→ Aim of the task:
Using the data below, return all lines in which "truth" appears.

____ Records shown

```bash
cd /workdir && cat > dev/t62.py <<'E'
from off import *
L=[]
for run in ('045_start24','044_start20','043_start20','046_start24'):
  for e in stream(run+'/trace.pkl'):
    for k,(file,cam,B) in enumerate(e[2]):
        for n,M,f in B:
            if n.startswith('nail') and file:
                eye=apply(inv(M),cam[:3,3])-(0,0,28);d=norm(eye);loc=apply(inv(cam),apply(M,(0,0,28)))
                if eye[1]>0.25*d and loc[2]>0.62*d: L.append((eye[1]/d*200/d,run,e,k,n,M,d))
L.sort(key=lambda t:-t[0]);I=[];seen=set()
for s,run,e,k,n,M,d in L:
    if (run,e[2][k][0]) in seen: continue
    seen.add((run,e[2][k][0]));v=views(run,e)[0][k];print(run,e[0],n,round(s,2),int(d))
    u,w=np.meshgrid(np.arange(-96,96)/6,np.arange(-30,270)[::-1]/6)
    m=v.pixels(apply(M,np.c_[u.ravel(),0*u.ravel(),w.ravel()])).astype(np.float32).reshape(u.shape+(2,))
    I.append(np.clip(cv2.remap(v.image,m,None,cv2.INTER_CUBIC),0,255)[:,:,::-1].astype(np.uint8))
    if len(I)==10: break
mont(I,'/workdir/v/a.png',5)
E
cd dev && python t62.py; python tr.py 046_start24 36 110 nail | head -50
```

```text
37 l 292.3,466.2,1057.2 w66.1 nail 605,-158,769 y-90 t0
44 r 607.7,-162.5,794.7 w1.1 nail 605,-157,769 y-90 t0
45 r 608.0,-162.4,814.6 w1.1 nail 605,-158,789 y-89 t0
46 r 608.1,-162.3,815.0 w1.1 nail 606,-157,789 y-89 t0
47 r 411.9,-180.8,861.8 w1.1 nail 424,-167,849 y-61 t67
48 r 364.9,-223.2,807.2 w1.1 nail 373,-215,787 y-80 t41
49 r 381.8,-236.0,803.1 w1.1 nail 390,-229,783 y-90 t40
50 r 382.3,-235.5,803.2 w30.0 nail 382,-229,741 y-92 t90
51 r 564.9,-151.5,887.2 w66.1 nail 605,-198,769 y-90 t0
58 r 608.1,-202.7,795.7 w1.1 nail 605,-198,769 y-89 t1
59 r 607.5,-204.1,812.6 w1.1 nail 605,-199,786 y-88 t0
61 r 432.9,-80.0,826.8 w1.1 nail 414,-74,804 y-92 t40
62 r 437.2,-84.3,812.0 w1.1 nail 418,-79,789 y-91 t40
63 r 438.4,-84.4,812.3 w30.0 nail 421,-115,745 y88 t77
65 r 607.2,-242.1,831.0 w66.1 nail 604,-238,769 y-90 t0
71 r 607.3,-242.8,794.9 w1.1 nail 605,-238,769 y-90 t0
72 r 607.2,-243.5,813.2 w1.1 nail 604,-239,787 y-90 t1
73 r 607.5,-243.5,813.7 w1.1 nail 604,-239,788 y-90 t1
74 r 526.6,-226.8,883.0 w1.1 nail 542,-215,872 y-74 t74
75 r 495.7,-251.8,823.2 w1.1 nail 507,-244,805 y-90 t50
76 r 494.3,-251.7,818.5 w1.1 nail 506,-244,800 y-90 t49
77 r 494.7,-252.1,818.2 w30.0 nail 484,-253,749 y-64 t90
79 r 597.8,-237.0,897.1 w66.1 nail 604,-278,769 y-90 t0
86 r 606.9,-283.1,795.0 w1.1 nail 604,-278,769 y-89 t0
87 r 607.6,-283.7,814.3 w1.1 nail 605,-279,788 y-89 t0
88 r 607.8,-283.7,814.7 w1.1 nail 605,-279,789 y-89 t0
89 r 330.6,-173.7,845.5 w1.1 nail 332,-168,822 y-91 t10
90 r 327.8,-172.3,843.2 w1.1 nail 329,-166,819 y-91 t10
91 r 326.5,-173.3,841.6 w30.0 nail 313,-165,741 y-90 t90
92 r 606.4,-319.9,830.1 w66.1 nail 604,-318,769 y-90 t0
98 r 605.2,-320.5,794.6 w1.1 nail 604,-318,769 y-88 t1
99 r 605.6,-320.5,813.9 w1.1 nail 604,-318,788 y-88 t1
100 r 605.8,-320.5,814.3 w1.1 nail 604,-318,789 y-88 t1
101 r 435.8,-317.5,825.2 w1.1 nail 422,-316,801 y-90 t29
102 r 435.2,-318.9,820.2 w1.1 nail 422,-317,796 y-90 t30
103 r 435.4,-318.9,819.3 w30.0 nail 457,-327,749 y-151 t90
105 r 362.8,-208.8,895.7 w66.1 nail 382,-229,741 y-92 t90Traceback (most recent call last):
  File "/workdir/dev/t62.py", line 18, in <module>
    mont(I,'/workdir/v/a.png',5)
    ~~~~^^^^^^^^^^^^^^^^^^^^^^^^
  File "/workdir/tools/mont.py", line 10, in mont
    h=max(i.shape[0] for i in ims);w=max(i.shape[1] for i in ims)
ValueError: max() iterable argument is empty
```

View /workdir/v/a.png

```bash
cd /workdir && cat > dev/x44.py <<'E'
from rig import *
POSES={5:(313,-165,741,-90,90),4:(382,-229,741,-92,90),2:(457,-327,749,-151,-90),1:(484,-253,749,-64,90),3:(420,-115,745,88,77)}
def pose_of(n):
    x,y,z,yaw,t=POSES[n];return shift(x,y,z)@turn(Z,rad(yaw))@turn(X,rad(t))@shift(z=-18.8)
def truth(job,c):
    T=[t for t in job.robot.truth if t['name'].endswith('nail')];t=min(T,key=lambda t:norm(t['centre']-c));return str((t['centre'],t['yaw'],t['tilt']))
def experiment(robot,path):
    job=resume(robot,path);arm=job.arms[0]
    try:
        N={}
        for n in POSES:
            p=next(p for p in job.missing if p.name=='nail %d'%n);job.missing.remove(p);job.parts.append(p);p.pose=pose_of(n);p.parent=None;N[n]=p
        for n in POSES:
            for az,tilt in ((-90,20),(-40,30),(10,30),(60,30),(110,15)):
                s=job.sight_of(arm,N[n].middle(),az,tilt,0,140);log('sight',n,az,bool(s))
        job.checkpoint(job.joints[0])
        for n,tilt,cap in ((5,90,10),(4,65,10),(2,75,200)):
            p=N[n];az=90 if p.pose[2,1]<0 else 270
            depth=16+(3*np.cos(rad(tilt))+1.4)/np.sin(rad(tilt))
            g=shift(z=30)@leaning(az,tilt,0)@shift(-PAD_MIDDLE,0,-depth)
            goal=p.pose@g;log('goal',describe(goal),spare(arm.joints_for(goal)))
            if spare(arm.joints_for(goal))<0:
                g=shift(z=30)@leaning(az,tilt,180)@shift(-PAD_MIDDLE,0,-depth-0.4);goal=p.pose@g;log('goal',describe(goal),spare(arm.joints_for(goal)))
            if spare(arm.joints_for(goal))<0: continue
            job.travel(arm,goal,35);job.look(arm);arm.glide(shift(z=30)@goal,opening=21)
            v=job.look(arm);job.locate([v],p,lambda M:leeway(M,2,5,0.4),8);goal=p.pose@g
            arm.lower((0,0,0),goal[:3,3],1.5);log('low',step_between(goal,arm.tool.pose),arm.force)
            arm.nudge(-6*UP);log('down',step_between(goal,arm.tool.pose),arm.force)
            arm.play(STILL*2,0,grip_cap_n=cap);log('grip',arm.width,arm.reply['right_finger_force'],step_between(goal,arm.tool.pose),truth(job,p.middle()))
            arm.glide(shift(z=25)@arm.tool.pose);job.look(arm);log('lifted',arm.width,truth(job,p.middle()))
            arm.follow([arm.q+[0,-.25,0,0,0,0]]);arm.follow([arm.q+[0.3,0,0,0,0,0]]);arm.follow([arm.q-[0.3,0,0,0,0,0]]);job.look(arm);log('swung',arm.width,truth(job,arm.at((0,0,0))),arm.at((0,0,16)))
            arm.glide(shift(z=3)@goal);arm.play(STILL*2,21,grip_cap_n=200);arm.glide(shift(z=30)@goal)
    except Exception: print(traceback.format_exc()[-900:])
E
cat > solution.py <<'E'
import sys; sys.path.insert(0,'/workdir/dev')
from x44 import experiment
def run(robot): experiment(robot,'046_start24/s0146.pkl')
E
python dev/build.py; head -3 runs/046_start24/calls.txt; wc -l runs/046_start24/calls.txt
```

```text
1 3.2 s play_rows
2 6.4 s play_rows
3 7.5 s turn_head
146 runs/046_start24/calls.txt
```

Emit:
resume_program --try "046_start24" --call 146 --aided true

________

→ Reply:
def truth(job,c):
    T=[t for t in job.robot.truth if t['name'].endswith('nail')];t=min(T,key=lambda t:norm(t['centre']-c));return str((t['centre'],t['yaw'],t['tilt']))
            arm.play(STILL*2,0,grip_cap_n=cap);log('grip',arm.width,arm.reply['right_finger_force'],step_between(goal,arm.tool.pose),truth(job,p.middle()))
            arm.glide(shift(z=25)@arm.tool.pose);job.look(arm);log('lifted',arm.width,truth(job,p.middle()))
            arm.follow([arm.q+[0,-.25,0,0,0,0]]);arm.follow([arm.q+[0.3,0,0,0,0,0]]);arm.follow([arm.q-[0.3,0,0,0,0,0]]);job.look(arm);log('swung',arm.width,truth(job,arm.at((0,0,0))),arm.at((0,0,16)))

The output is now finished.